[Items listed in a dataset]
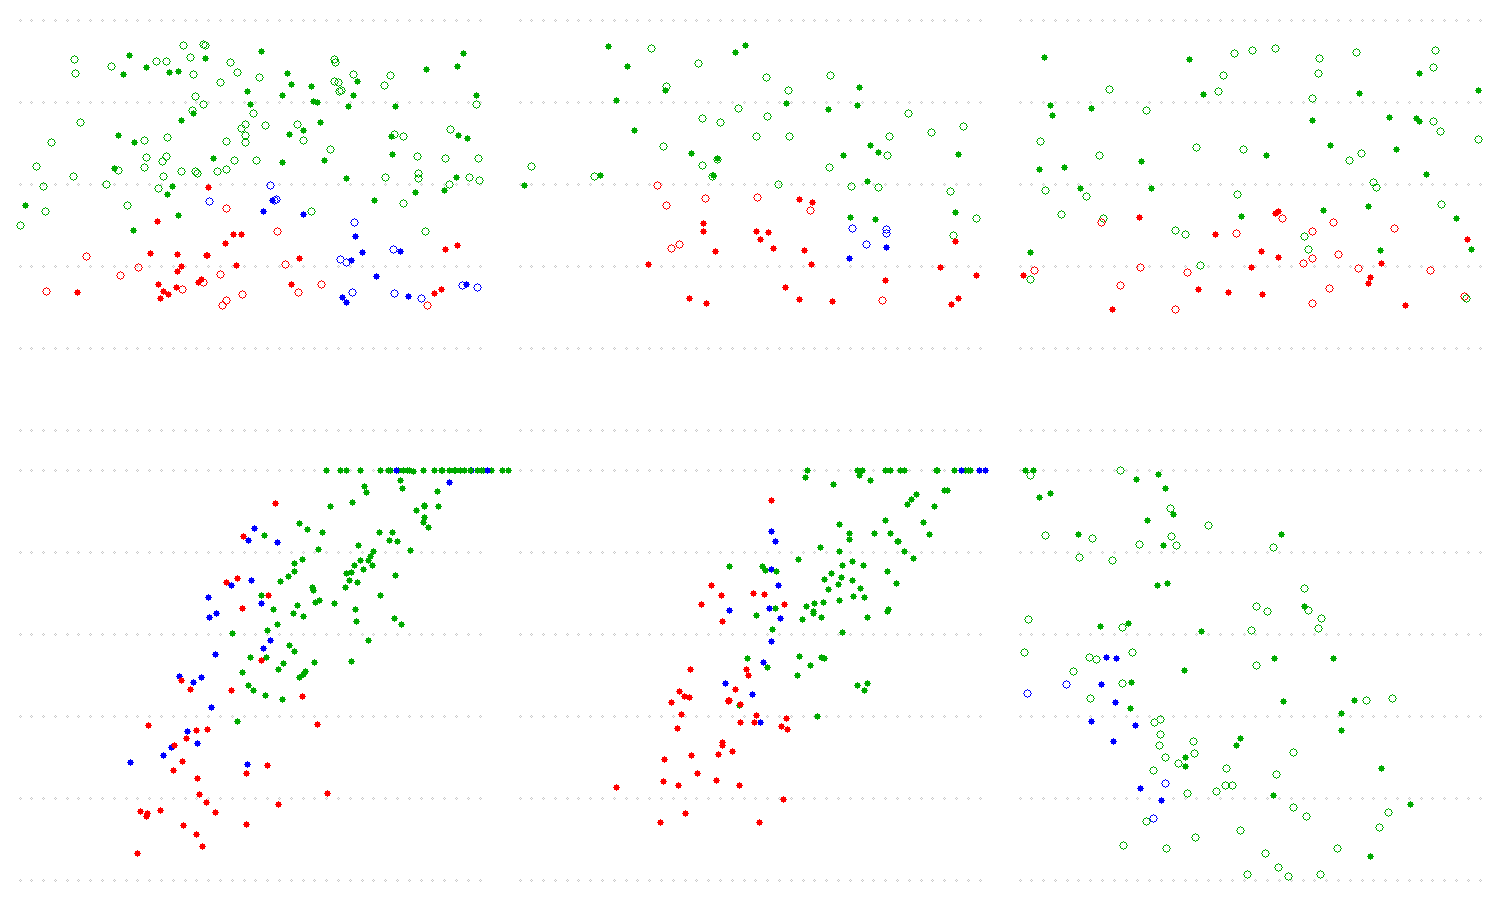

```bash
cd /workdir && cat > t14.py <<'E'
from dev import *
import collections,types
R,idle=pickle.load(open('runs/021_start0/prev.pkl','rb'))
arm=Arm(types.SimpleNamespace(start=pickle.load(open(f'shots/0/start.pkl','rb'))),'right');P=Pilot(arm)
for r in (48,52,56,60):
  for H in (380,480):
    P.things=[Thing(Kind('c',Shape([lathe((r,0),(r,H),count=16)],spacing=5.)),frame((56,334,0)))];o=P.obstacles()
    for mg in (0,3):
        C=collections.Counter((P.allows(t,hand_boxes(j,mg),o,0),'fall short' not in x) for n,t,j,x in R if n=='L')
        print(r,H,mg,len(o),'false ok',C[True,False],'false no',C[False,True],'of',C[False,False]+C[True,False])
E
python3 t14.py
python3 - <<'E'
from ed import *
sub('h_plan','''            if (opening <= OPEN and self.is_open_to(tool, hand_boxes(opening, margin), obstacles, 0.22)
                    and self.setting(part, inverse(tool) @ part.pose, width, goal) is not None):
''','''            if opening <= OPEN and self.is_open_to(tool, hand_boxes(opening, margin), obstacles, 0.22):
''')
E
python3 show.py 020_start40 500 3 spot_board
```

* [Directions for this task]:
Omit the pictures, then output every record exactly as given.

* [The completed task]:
```bash
cd /workdir && cat > t14.py <<'E'
from dev import *
import collections,types
R,idle=pickle.load(open('runs/021_start0/prev.pkl','rb'))
arm=Arm(types.SimpleNamespace(start=pickle.load(open(f'shots/0/start.pkl','rb'))),'right');P=Pilot(arm)
for r in (48,52,56,60):
  for H in (380,480):
    P.things=[Thing(Kind('c',Shape([lathe((r,0),(r,H),count=16)],spacing=5.)),frame((56,334,0)))];o=P.obstacles()
    for mg in (0,3):
        C=collections.Counter((P.allows(t,hand_boxes(j,mg),o,0),'fall short' not in x) for n,t,j,x in R if n=='L')
        print(r,H,mg,len(o),'false ok',C[True,False],'false no',C[False,True],'of',C[False,False]+C[True,False])
E
python3 t14.py
python3 - <<'E'
from ed import *
sub('h_plan','''            if (opening <= OPEN and self.is_open_to(tool, hand_boxes(opening, margin), obstacles, 0.22)
                    and self.setting(part, inverse(tool) @ part.pose, width, goal) is not None):
''','''            if opening <= OPEN and self.is_open_to(tool, hand_boxes(opening, margin), obstacles, 0.22):
''')
E
python3 show.py 020_start40 500 3 spot_board
```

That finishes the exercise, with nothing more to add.